Alternate therapies such as mannitol or acetazolamide for elevated ICP in the setting of meningoencephalities are not currently recommended. ⁸ Corticosteroids may be considered in select settings, including IRIS with CNS inflammation and increased ICP, cryptococcomas with mass effect and oedema, and acute respiratory distress syndrome (ARDS).

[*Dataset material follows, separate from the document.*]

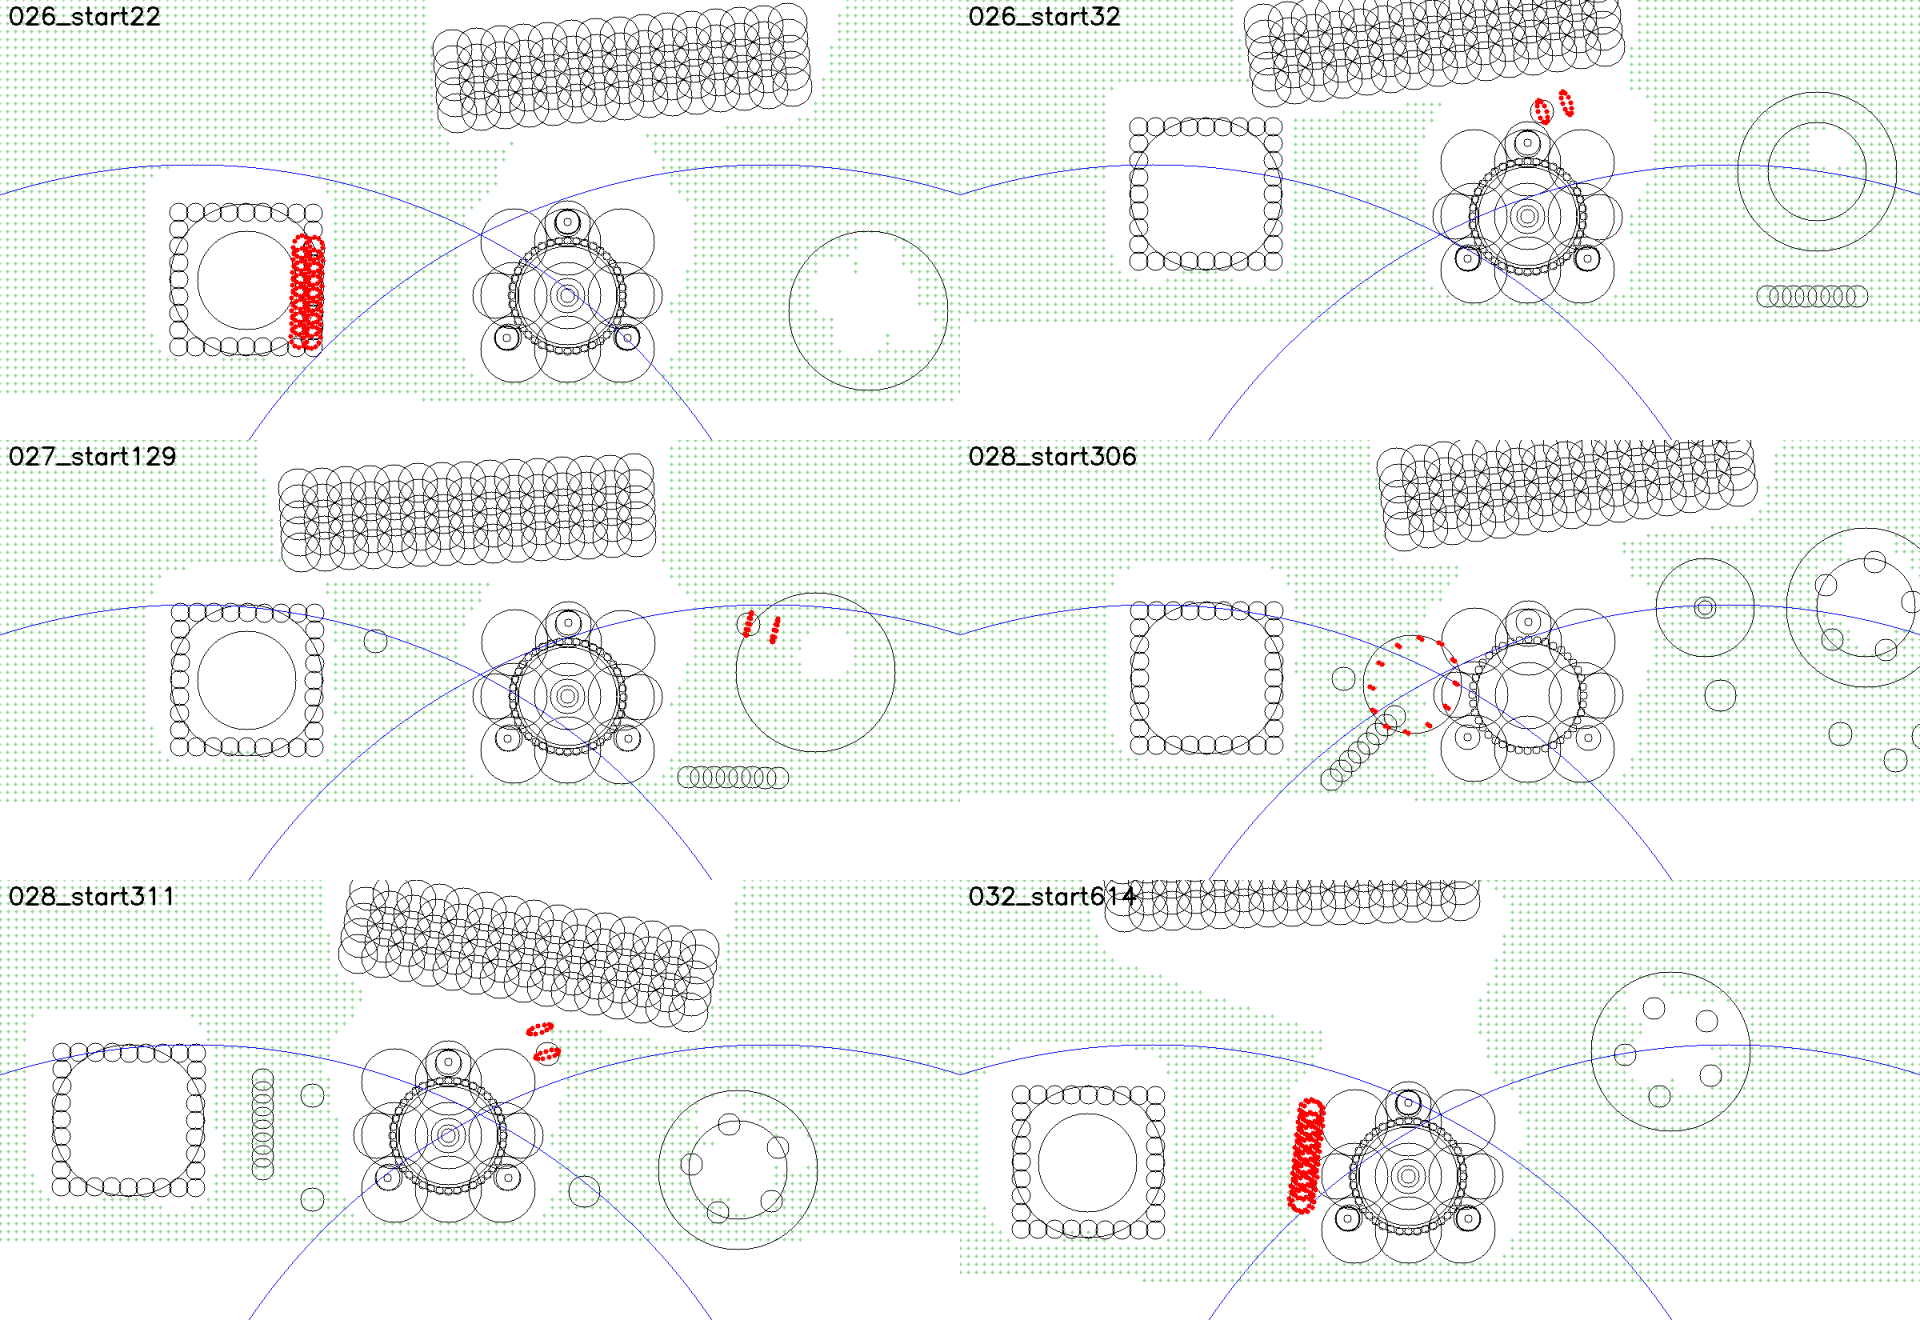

For patients who develop pulmonary cryptococcosis with mild to moderate illness (no diffuse pulmonary infiltrates, ARDS or dissemination,) fluconazole 400 mg for 6–12 months is recommended (Table 2), although there have been no randomized trials to date that have determined the optimal treatment in HIV-infected persons. ⁸ Patients with disease manifesting as a severe pulmonary illness, such as ARDS, should be initially managed with amphotericin B (0.7–1 mg/kg/day) plus flucytosine, as in meningitis. ⁸ Therapy for non-CNS disease can generally be discontinued after one year of therapy if the CD4 count is >100 cells/mm³ and the titre is ≤ 1:512 and/or is stable.

CONCLUSION

In summary, cryptococcal disease remains an important cause of morbidity and mortality, particularly in HIV patients in resource-poor environments. Cryptococcal infection should be considered in the differential diagnosis of immunocompromised patients presenting with meningitis, pneumonia or molluscum-like skin lesions. Updated treatment guidelines have recently been published to assist in the management of cryptococcal disease. ⁸ Although still a significant cause of morbidity and mortality in the HIV patient, great strides have been made to reduce this burden through adherence to treatment guidelines and the availability of HAART.